稲:あれくんは、2018年よりSNSを中心に活動開始し、演奏動画の投稿からブレイクし、初代弾き語りTikTokerとして話題になり、メジャーデビューを果たしたアーティストです。彼のデータを見た際に、カバー曲動画を投稿しているYouTubeと比較して、オリジナル曲メインのSpotifyはもっと伸ばし、広める必要性があると感じました。

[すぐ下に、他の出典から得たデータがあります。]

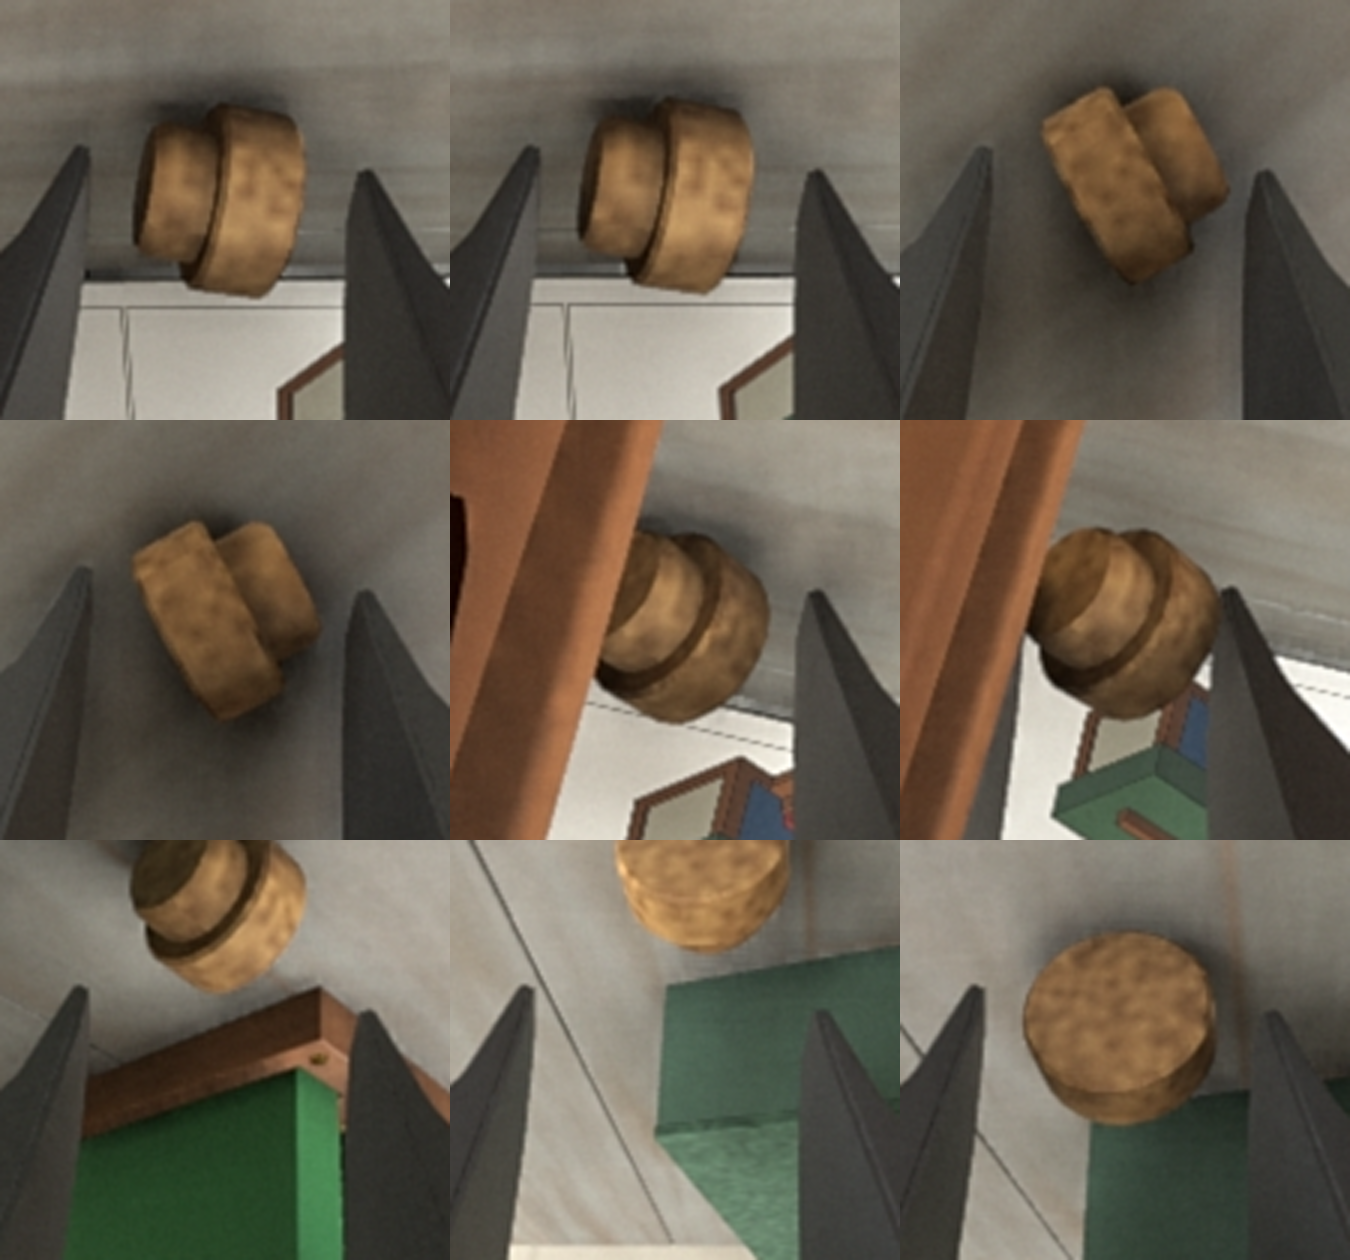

つまり、リスナーの主語はあれくんというアーティストそのものより、過去のヒット曲やカバー動画に置かれる傾向にあると分析できたのです。そこで、アルバムリリースをきっかけに、曲が好き・歌声が好きから一歩進んで、あれくんが好きというファンをさらに多く生み出せないかと考えました。
“あれくんが好き”という人は「楽曲や動画を継続的に聴きたい」と考えると仮定し、KPIを「チャンネル登録/フォロー登録」と設定YouTubeチャンネル登録者数と、Spotifyフォロワー数をKPIに定めて様々な施策を展開しました。KPIの数値は、あれくんのように何らかのプラットフォームで一度バズったアーティストの数値を参考に設定しました。ただ、数年の累積値に対して、数ヶ月で同じ水準にするのは無理があったとも思っています。
赤間:今回は1回目のPDCAを回す段階だったので、何をどれくらいすると、データがどう動くかといった情報も一切ない状況でした。そのため、逆算的に他のアーティストを参考にした側面があります。今後も施策が進めば、どこにどれくらい投資するかを考えられるようになると思います。